Black Health and the Humanities, on the contrary, defines the humanities to include the social sciences, the arts, history, literary studies, Black/Africana studies, and more. Such perspectives reveal the continuous, embodied presence of historical forms of structural violence, while also presenting creative imaginings of possible futures. It also situates biomedical sciences in a dynamic relationship with the cultures from which they emerge, encouraging consciousness and intentionality in scientific practice. This alignment of the humanities de-centers biomedicine by regarding the production of illness and ill health in broader social, cultural, and political contexts.
At the center of Black Health and the Humanities is a series of five workshops that took place in 2021-2022 and brought together a network of Ph.D. students and early career researchers in Britain to hear presentations from a range of more established scholars and creatives. A list of participants and presentation titles is included on the website.
Featured on the website are blog posts by network members revealing how the workshops have opened not only fruitful intellectual exchange but also an inter-supportive space for reflection on the positionalities and experiences of Black artists and scholars. The themes that emerge from these posts — accountability, community, reflexivity, and imagination — signal the project’s core values, an ethos that can enrich scholarship and effectively promote Black health in Britain.
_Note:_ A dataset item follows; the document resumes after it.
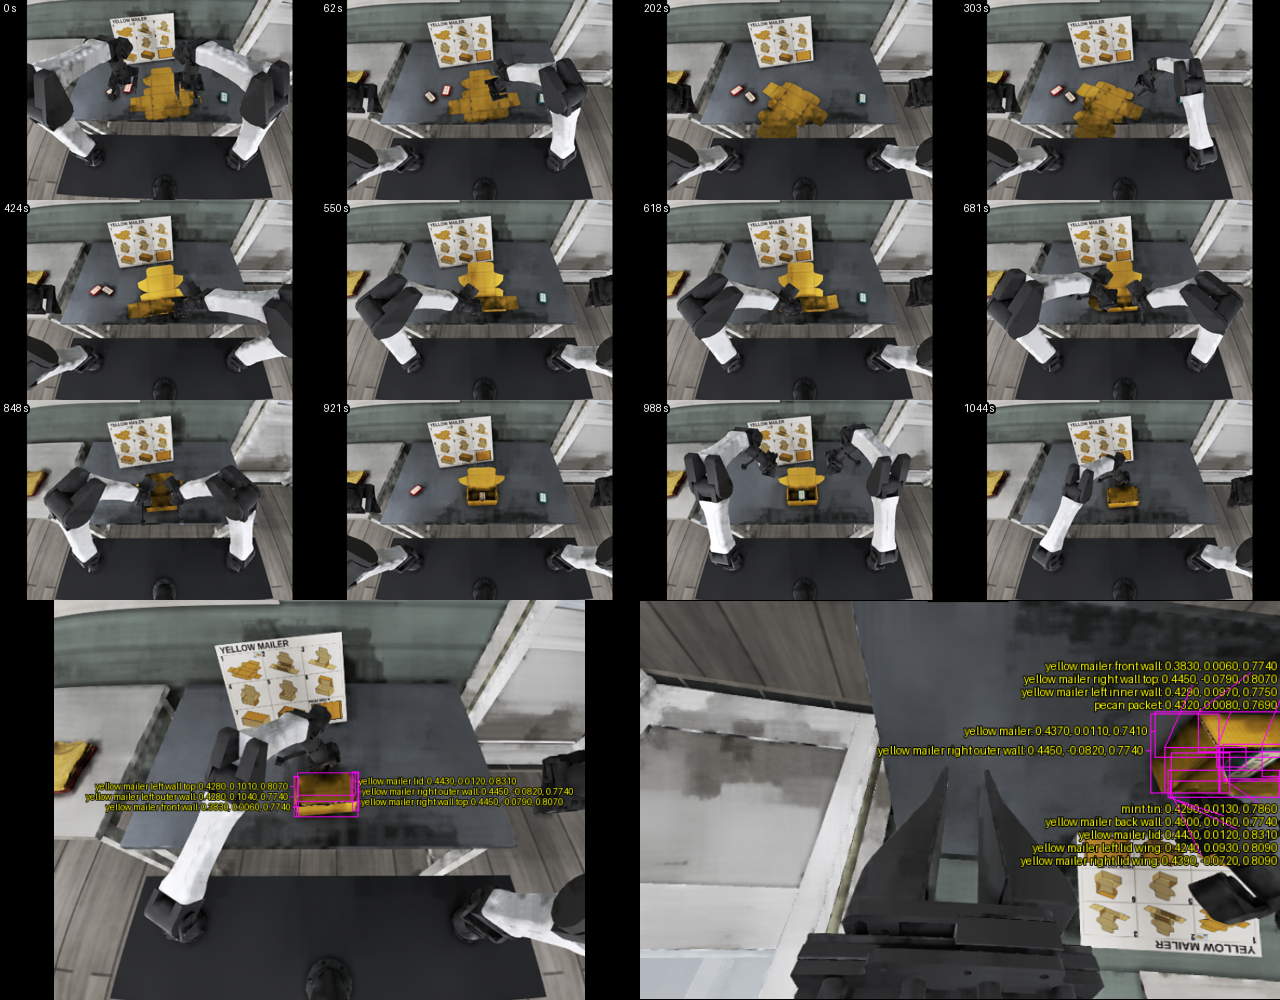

While the workshops promised to seed collaborations and develop junior scholars, the content of the workshops themselves is currently inaccessible to those outside the network, beyond the reflections of workshop participants included on the project blog. A potential area of growth for the site includes making available discussion notes, any recorded videos or audio, and summary white papers or other documents that highlight how the individual workshops align to contemporary scholarly debates.
A key feature of the site is a collection of references to resources that represent humanistic approaches to Black health, drawn from throughout the African diaspora, and include examples of fiction, theater, memoir, academic scholarship, criticism, and film. This is a fantastic resource for both research and teaching that would be made even more useful with the addition of summaries and commentary for each item. The project might also consider creating an export option from the dataset that aligns to citation managers like Zotero or Endnote. This would encourage the distribution of these resources into other research collections. The collection’s eclectic and inclusive nature, like the Black Health and the Humanities Project as a whole, gives it a diffuse quality, but this aspect reflects the multiplicity of ways that medical humanities and Black/Africana studies can be brought into conversation.